Studio album by Terry Reid
- Released: 1976
- Studio: Sound Labs, Hollywood; Rudy Records, San Francisco
- Genre: Rock
- Length: 42:43
- Label: ABC
- Producer: Graham Nash

Terry Reid chronology
| River (1973) | Seed of Memory (1976) | Rogue Waves (1979) |

= Seed of Memory =

Seed of Memory is the fourth studio album by English vocalist Terry Reid, released in 1976 by ABC Records. It was produced by Graham Nash and written by Terry Reid.

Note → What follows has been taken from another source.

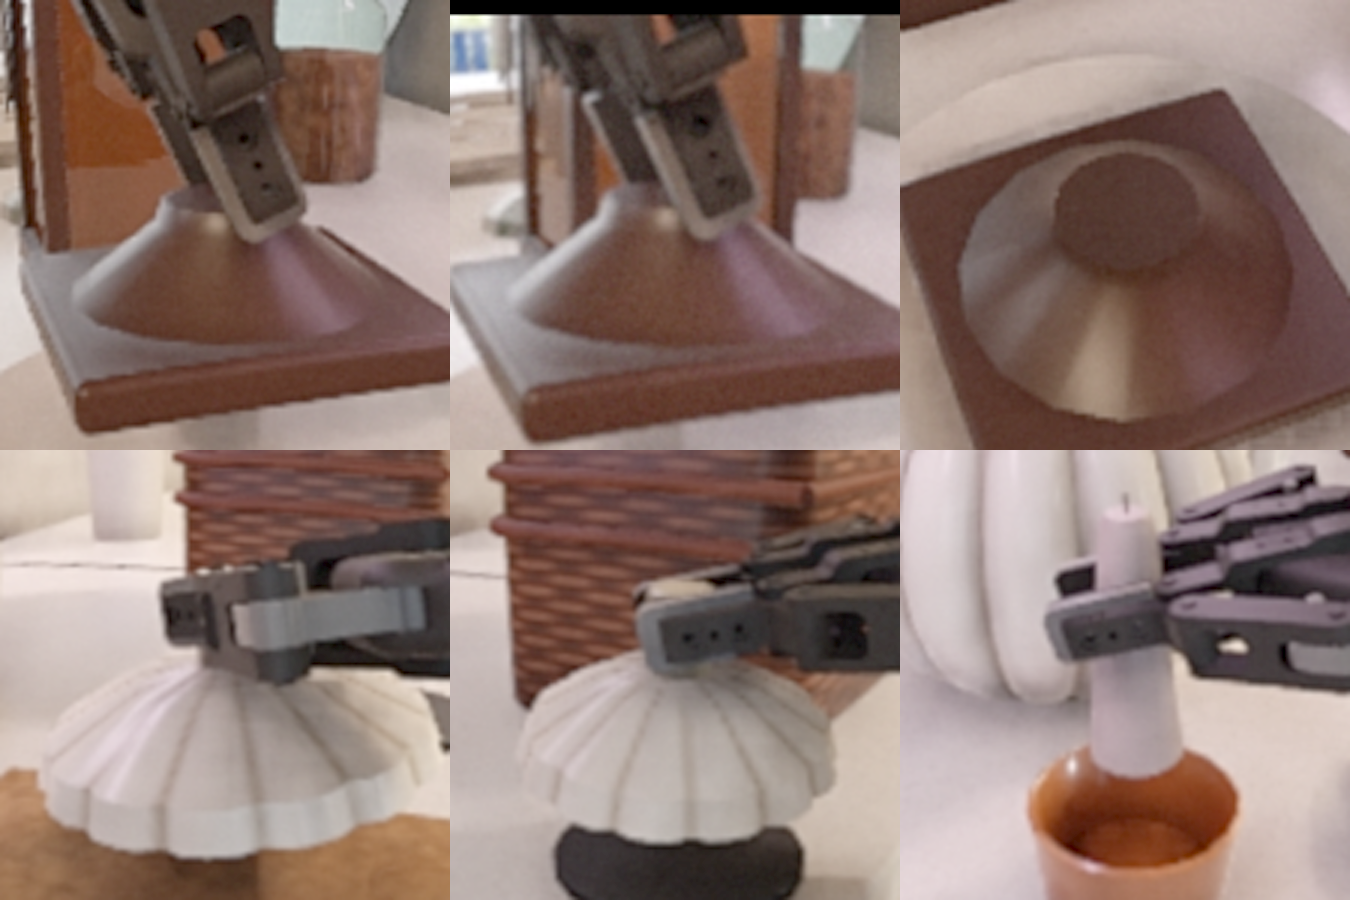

It was re-released in 2004. The songs "Brave Awakening", "Seed of Memory" and "To Be Treated Rite" were used in the 2005 film The Devil's Rejects. Additionally, "Faith to Arise" was featured on the soundtrack to the 2003 film Wonderland, as well as the 2019 film 3 from Hell.

Professional ratings
Review scores
| Source | Rating |
| AllMusic | Star Half star |

==Track listing==

| No. | Title | Length |
|---|---|---|
| 1. | "Faith to Arise" | 4:39 |
| 2. | "Seed of Memory" | 5:26 |
| 3. | "Brave Awakening" | 6:32 |
| 4. | "To Be Treated Rite" | 5:54 |
| 5. | "Ooh Baby (Make Me Feel So Young)" | 3:57 |
| 6. | "The Way You Walk" | 4:43 |
| 7. | "The Frame" | 4:37 |
| 8. | "Fooling You" | 7:20 |

==Personnel==
- Terry Reid – guitar, vocals, harmonica
- David Lindley – acoustic & slide guitar, violin
- Graham Nash – harmony vocals
- Plas Johnson – saxophone
- Blue Mitchell – trumpet
- Tim Weisberg – flute
- Al Viola – balalaika
- Ben Keith – pedal steel
- Joel Bernstein – acoustic guitar
- Jesse Erlich – cello
- James Gadson – drums
- Lee Miles – bass
- Al Perkins – pedal steel
- Soko Richardson – drums
- Clifford Solomon – horn
- Fred Wesley – horn
- Produced by Graham Nash and recorded at Sound Labs, Hollywood and Rudy Records, San Francisco.